The script might well include some system scripting that would attempt to check whether the correct environment (e.g. Python) for the tool is available and to download and start up the tool itself if the script is directly executed from a GUI or command line environment. The script does not care what the new URI created for the data object was because when it is re-run it will create a new one. The Script should run independently of any previous execution of the same workflow.

Finally there is the graph. What we have done so far is to take one data object and convert it to a new object which is a version of the original. That is then placed online to generate an accessible URI. We want our graph to assert that http://myrepository.org/myuserid/new_object_id is a version of URI (excuse my probably malformed RDF).

<data_analysis:data_object

    rdf:about= "http://myrepository.org/myuserid/new_object_id">

  <data_analysis:data_type>two_column_data</data_analysis:data_type>

  <data_analysis:generated>

    <data_analysis:generated_from rdf:resource="URI"/>
    <data_analysis:generated_by_command>load_data</data_analysis:generated_via>
    <data_analysis:generated_by_version rdf:resource="http://mycodeversioningsystem.org/myuserid/data_analysis/0.1>
    <data_analysis:generated_in_system>Max OS 10.5</data_analysis:generated_in_system>
    <data_analysis:generated_by rdf:resource="http://myuserid.name"/>
    <data_analysis:generated_on_date dc:date="01/01/01"/>
  </data_analysis:generated>

</data_analysis:data_object>

Now this is obviously a toy example. It is relatively trivial to set up the data analysis package so as to write out these three different types of descriptive files. Each time a step is taken, that step is then described and appended to each of the three descriptions. Things will get more complicated if a process requires multiple inputs or generates multiple outputs but this is only really a question of setting up a vocabulary that makes reasonable sense. In principle multiple steps can be collapsed by combining a script file and the rdf as follows:

<data_analysis:generated_by_command

    rdf:resource="http://myrepository/myuserid/location_of_script"/>

I don’t know anything much about theoretical computer science but it seems to me that any data analysis package that works through a stepwise process running previously defined commands could be described in this way. And that given that this is how computer programs run that this suggests that any data analysis process can be logged this way. It obviously has to be implemented to write out the files but in many cases this may not even be too hard. Building it in at the beginning is obviously better. The hard part is building vocabularies that make sense locally and are specific enough but are appropriately wired into wider and more general vocabularies. It is obvious that the reference to data_analysis:data_type = “two_column_data” above should probably point to some external vocabulary that describes generic data formats and their representations (in this case probably a Python pickled two column array). It is less obvious where that should be, or whether something appropriate already exists.

This then provides a clear set of descriptive files that can be used to characterise a data analysis process. The log file provides a record of exactly what happened, that is reasonably human readable, and can be hacked using regular expressions if desired. There is no reason in principle why this couldn’t be in the form of an XML file with a style sheet appropriate for human readability. The script file provides the concept of what happened as well as the instructions for repeating the process. It could usefully be compared to a plan which would look very similar but might have informative differences. The graph is a record of the relationships between the objects that were generated. It is machine readable and can additionally be used to automate the reproduction of the process, but it is a record of what happened.

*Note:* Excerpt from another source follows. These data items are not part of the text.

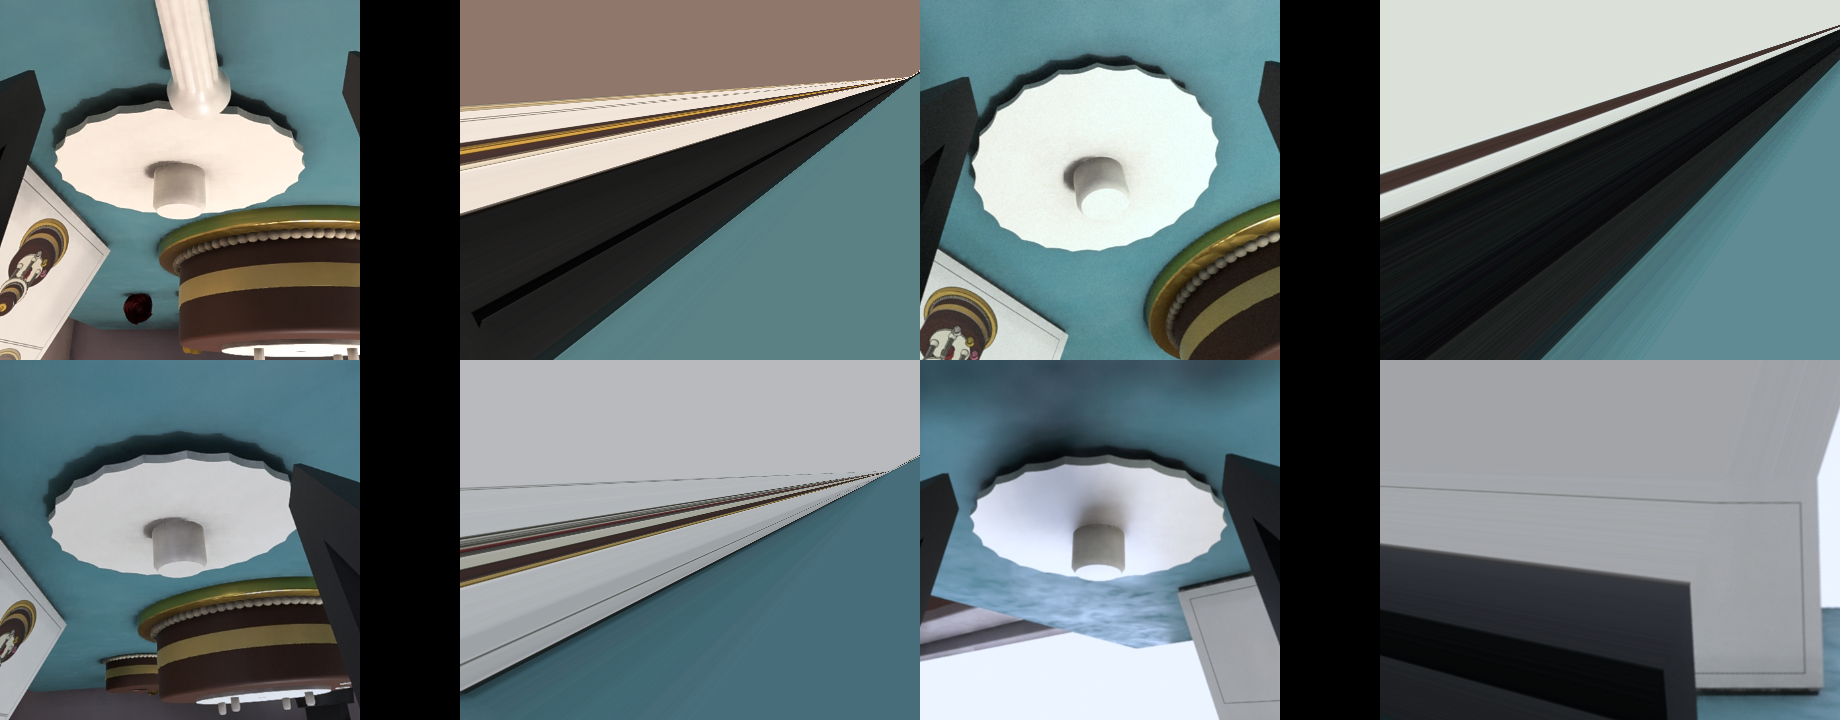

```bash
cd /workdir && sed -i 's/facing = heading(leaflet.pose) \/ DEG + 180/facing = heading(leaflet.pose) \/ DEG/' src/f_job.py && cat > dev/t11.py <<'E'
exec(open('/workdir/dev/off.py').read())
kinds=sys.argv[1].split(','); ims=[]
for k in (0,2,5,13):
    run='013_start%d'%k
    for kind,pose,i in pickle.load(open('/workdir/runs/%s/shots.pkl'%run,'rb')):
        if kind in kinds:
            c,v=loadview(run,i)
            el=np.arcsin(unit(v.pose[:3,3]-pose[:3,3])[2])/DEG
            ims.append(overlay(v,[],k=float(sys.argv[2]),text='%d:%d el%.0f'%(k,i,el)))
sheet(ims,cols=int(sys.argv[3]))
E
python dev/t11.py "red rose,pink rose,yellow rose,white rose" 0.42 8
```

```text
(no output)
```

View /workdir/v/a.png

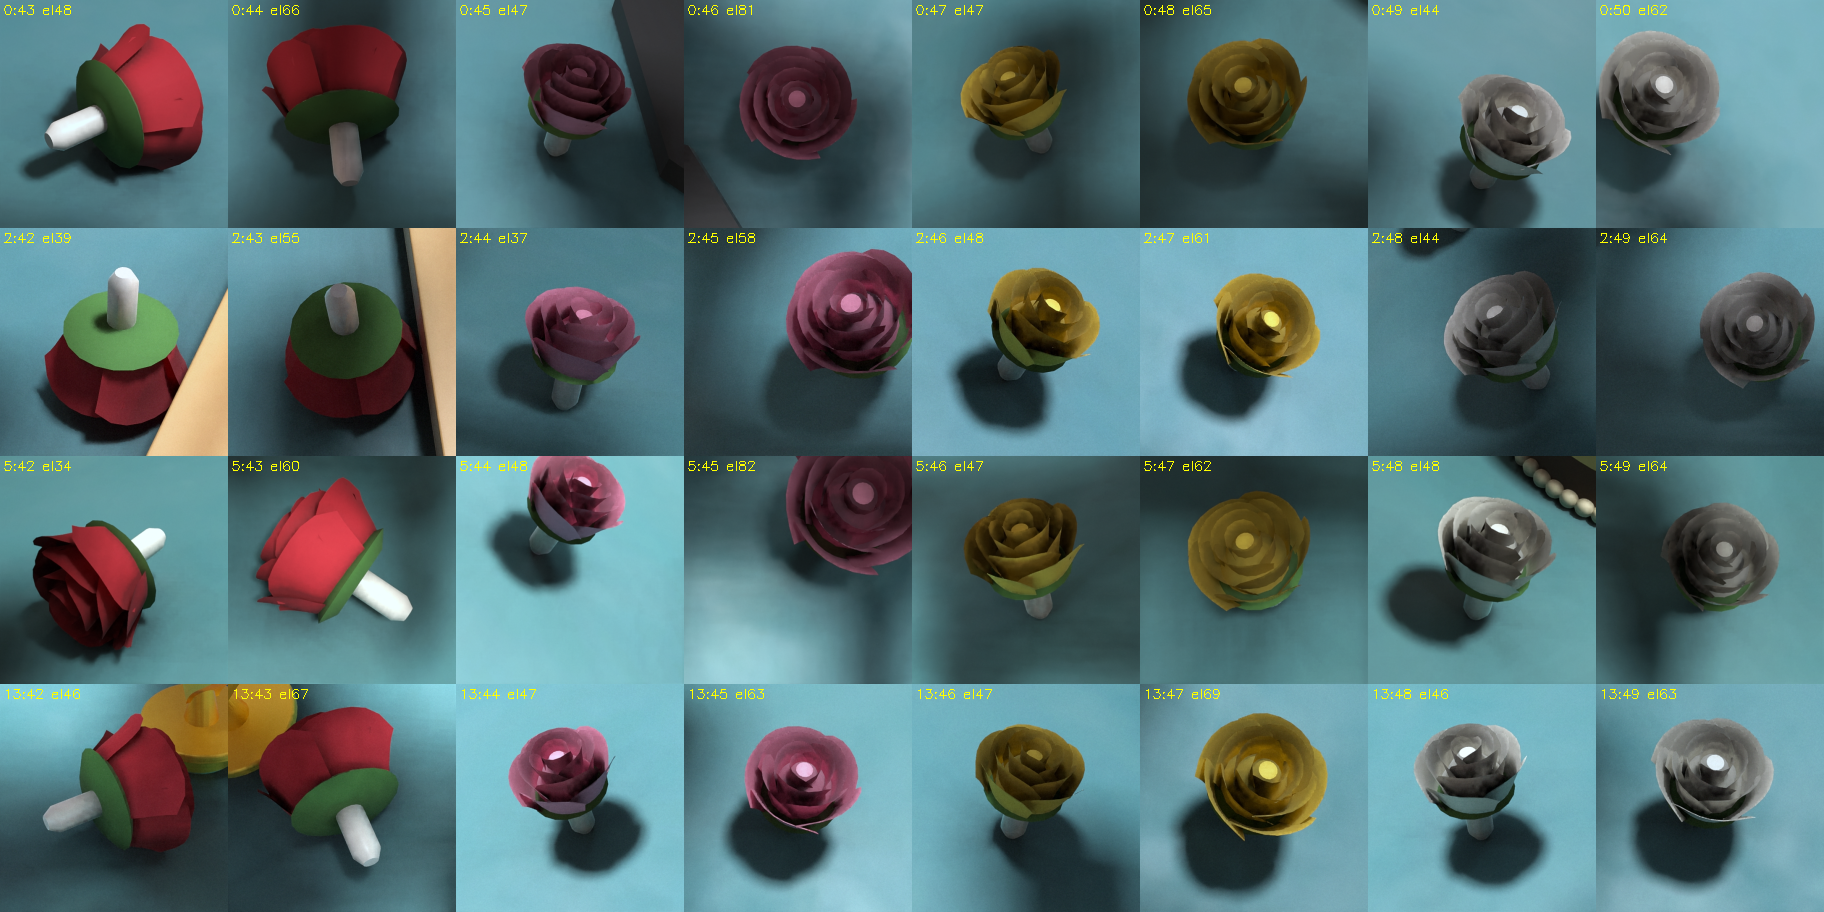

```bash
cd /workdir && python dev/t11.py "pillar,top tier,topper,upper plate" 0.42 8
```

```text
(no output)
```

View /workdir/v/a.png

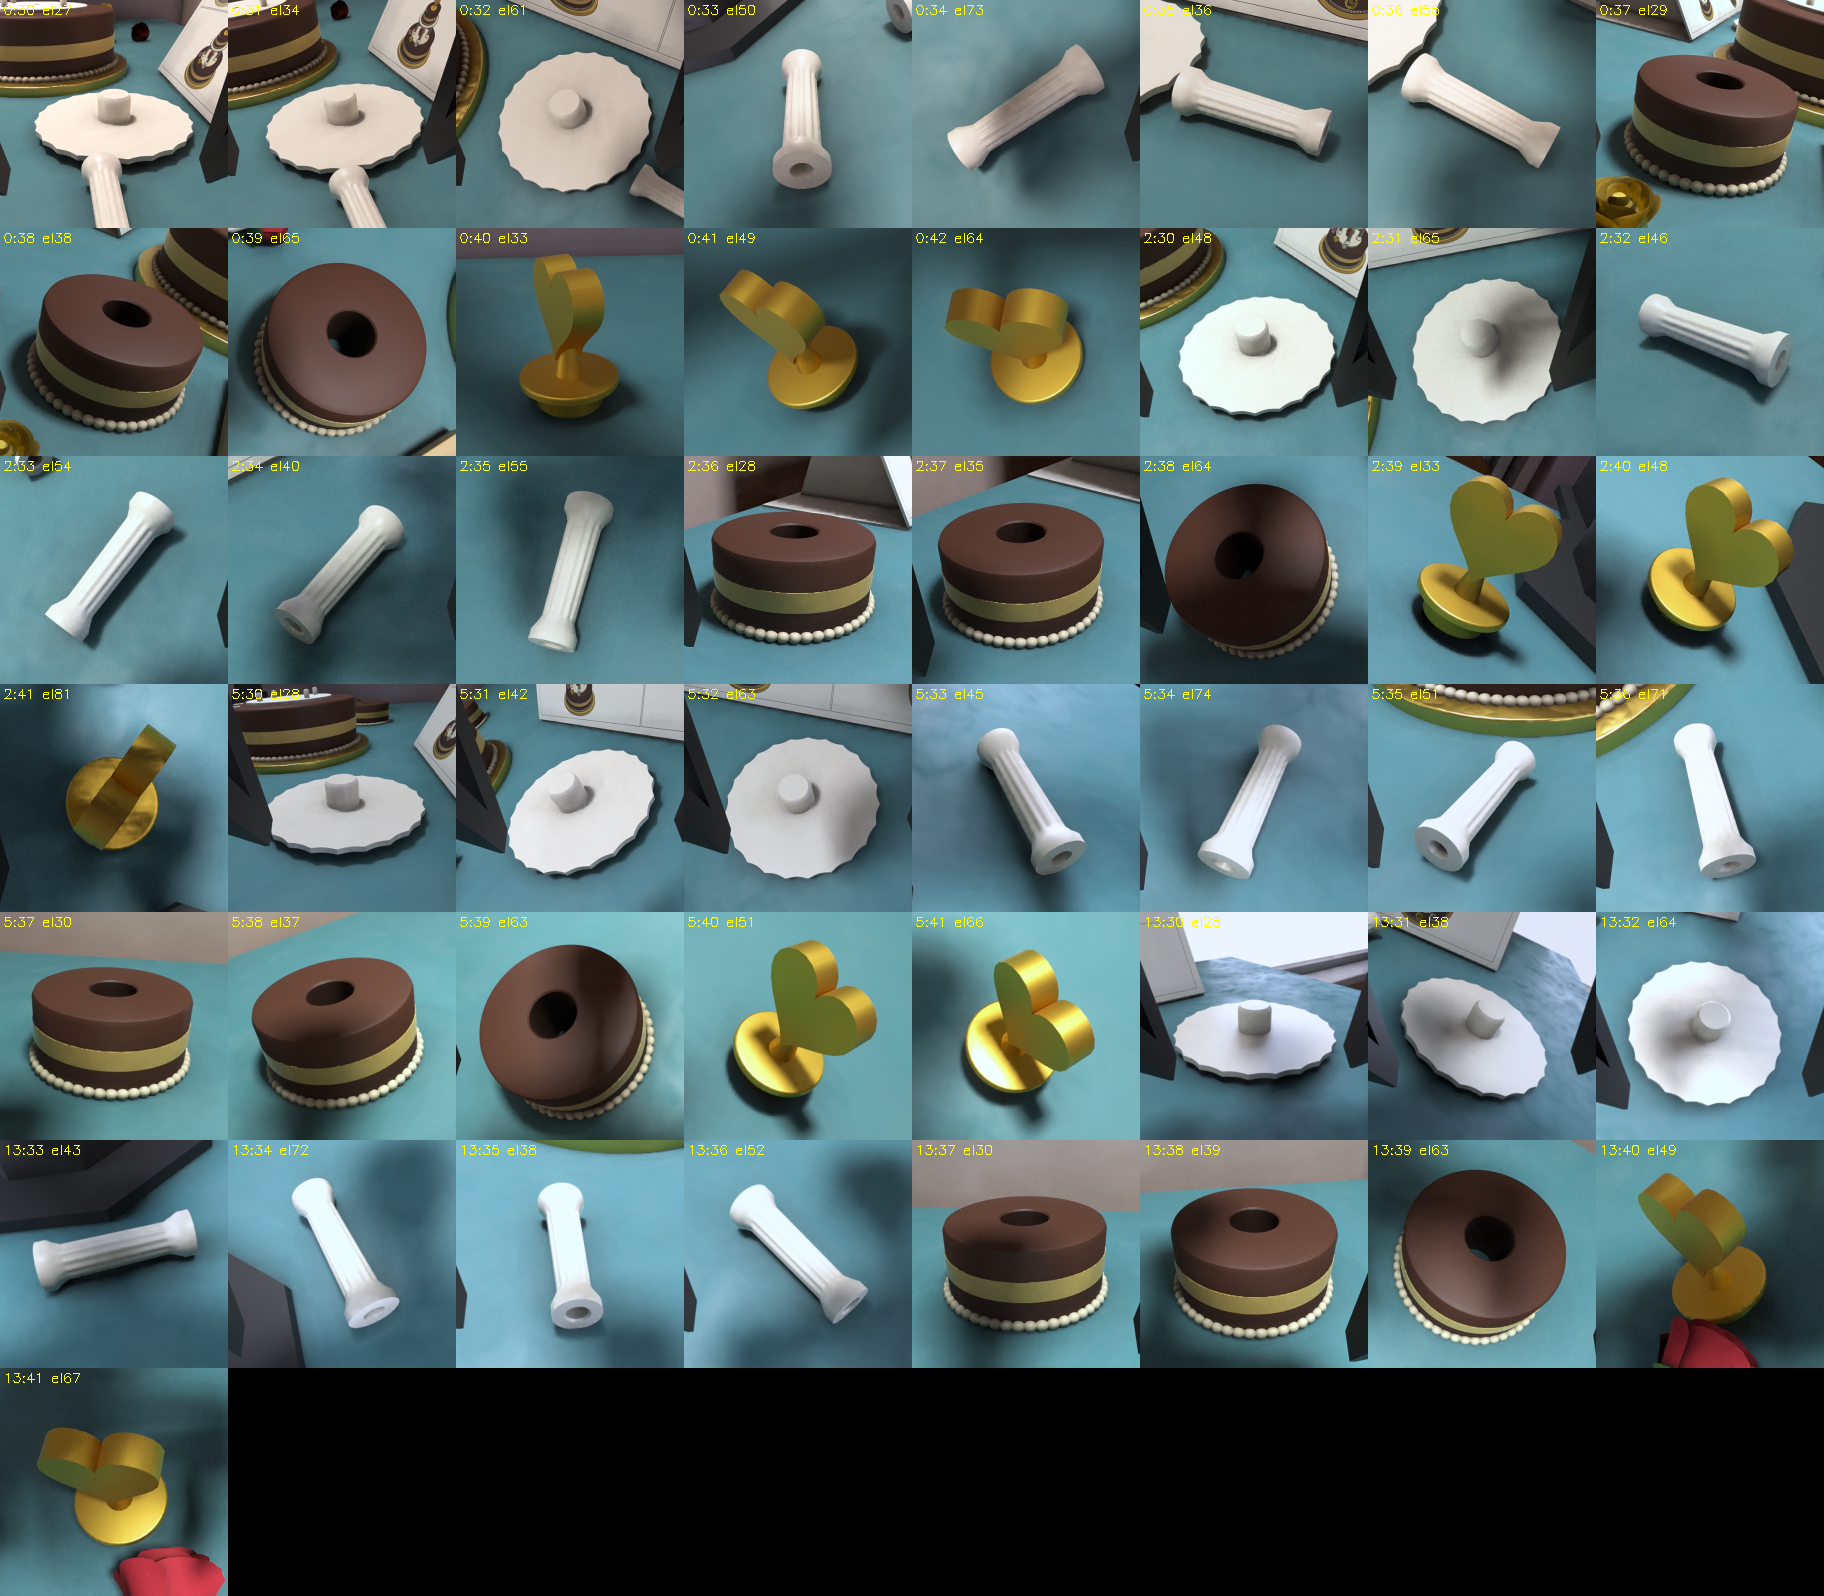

The graph is immensely powerful because it can be ultimately used to parse across multiple sets of data generated by different versions of the package and even completely different packages used by different people (provided the vocabularies have some common reference). It enables the comparison of analyses carried out in parallel by different people.

But what is most powerful about the idea of an rdf based graph file of the process is that it can be automated and completely hidden from the user. The file may be presented to the user in some pleasant and readable form but they need never know they are generating rdf. The process of wiring the dataweb up, and the following process of wiring up the web of things in experimental science, will rest on having the connections captured from and not created by the user. This approach seems to provide a way towards making that happen.

What does this tell us about what a data analysis tool should look like? Well ideally it will be open source, but at a minimum there must be a set of versions that can be referenced. Ideally these versions would be available on an appropriate code repository configured to enable an automatic download. They must provide, at a minimum a log file, and preferably both script and graph versions of this log (in principle the script can be derived from either of the other two which can be derived from each other, the log and graph can’t be derived from the script). The local vocabulary must be available online and should preferably be well wired into the wider data web. The majority of this should be trivial to implement for most command line driven tools and not terribly difficult for GUI driven tools. The more complicated aspects lie in the pushing out of intermediate objects and the finalized logs onto appropriate online repositories.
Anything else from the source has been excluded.